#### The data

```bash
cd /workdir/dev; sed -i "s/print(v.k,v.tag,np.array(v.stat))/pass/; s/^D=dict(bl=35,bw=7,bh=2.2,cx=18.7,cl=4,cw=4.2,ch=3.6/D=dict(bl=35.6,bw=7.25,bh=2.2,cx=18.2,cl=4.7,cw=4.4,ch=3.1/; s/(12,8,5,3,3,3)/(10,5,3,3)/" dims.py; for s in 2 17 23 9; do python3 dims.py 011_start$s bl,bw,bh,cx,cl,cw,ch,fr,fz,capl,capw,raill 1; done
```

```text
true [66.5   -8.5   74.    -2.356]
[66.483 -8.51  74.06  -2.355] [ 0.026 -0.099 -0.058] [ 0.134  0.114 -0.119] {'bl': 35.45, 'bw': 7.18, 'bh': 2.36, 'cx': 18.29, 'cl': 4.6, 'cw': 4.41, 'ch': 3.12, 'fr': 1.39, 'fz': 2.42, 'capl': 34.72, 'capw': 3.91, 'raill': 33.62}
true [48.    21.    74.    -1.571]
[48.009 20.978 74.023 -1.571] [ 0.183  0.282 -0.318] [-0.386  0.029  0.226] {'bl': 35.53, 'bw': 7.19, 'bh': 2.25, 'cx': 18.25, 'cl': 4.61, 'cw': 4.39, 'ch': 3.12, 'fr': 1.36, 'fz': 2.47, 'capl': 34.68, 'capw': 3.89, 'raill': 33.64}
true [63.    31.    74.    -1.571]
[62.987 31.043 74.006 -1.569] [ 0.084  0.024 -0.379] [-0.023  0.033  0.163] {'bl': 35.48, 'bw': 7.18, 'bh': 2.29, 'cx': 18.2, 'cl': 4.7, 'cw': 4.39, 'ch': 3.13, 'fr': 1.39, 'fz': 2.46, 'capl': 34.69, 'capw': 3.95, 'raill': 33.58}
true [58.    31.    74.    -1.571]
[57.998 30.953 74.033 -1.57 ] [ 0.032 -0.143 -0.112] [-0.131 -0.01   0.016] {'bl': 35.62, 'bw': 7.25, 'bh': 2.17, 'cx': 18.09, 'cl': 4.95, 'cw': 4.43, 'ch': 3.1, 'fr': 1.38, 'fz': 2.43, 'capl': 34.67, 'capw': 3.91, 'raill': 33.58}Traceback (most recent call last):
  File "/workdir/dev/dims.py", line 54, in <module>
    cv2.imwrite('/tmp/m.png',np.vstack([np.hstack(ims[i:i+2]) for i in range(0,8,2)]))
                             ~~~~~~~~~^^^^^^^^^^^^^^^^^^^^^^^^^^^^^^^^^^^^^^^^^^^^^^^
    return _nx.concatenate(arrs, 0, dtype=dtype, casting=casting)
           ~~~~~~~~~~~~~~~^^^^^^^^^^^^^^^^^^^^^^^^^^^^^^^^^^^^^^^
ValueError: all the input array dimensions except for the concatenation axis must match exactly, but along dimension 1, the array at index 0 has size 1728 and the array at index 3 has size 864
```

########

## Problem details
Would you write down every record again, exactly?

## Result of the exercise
```bash
cd /workdir/dev; sed -i "s/print(v.k,v.tag,np.array(v.stat))/pass/; s/^D=dict(bl=35,bw=7,bh=2.2,cx=18.7,cl=4,cw=4.2,ch=3.6/D=dict(bl=35.6,bw=7.25,bh=2.2,cx=18.2,cl=4.7,cw=4.4,ch=3.1/; s/(12,8,5,3,3,3)/(10,5,3,3)/" dims.py; for s in 2 17 23 9; do python3 dims.py 011_start$s bl,bw,bh,cx,cl,cw,ch,fr,fz,capl,capw,raill 1; done
```

```text
true [66.5   -8.5   74.    -2.356]
[66.483 -8.51  74.06  -2.355] [ 0.026 -0.099 -0.058] [ 0.134  0.114 -0.119] {'bl': 35.45, 'bw': 7.18, 'bh': 2.36, 'cx': 18.29, 'cl': 4.6, 'cw': 4.41, 'ch': 3.12, 'fr': 1.39, 'fz': 2.42, 'capl': 34.72, 'capw': 3.91, 'raill': 33.62}
true [48.    21.    74.    -1.571]
[48.009 20.978 74.023 -1.571] [ 0.183  0.282 -0.318] [-0.386  0.029  0.226] {'bl': 35.53, 'bw': 7.19, 'bh': 2.25, 'cx': 18.25, 'cl': 4.61, 'cw': 4.39, 'ch': 3.12, 'fr': 1.36, 'fz': 2.47, 'capl': 34.68, 'capw': 3.89, 'raill': 33.64}
true [63.    31.    74.    -1.571]
[62.987 31.043 74.006 -1.569] [ 0.084  0.024 -0.379] [-0.023  0.033  0.163] {'bl': 35.48, 'bw': 7.18, 'bh': 2.29, 'cx': 18.2, 'cl': 4.7, 'cw': 4.39, 'ch': 3.13, 'fr': 1.39, 'fz': 2.46, 'capl': 34.69, 'capw': 3.95, 'raill': 33.58}
true [58.    31.    74.    -1.571]
[57.998 30.953 74.033 -1.57 ] [ 0.032 -0.143 -0.112] [-0.131 -0.01   0.016] {'bl': 35.62, 'bw': 7.25, 'bh': 2.17, 'cx': 18.09, 'cl': 4.95, 'cw': 4.43, 'ch': 3.1, 'fr': 1.38, 'fz': 2.43, 'capl': 34.67, 'capw': 3.91, 'raill': 33.58}Traceback (most recent call last):
  File "/workdir/dev/dims.py", line 54, in <module>
    cv2.imwrite('/tmp/m.png',np.vstack([np.hstack(ims[i:i+2]) for i in range(0,8,2)]))
                             ~~~~~~~~~^^^^^^^^^^^^^^^^^^^^^^^^^^^^^^^^^^^^^^^^^^^^^^^
    return _nx.concatenate(arrs, 0, dtype=dtype, casting=casting)
           ~~~~~~~~~~~~~~~^^^^^^^^^^^^^^^^^^^^^^^^^^^^^^^^^^^^^^^
ValueError: all the input array dimensions except for the concatenation axis must match exactly, but along dimension 1, the array at index 0 has size 1728 and the array at index 3 has size 864
```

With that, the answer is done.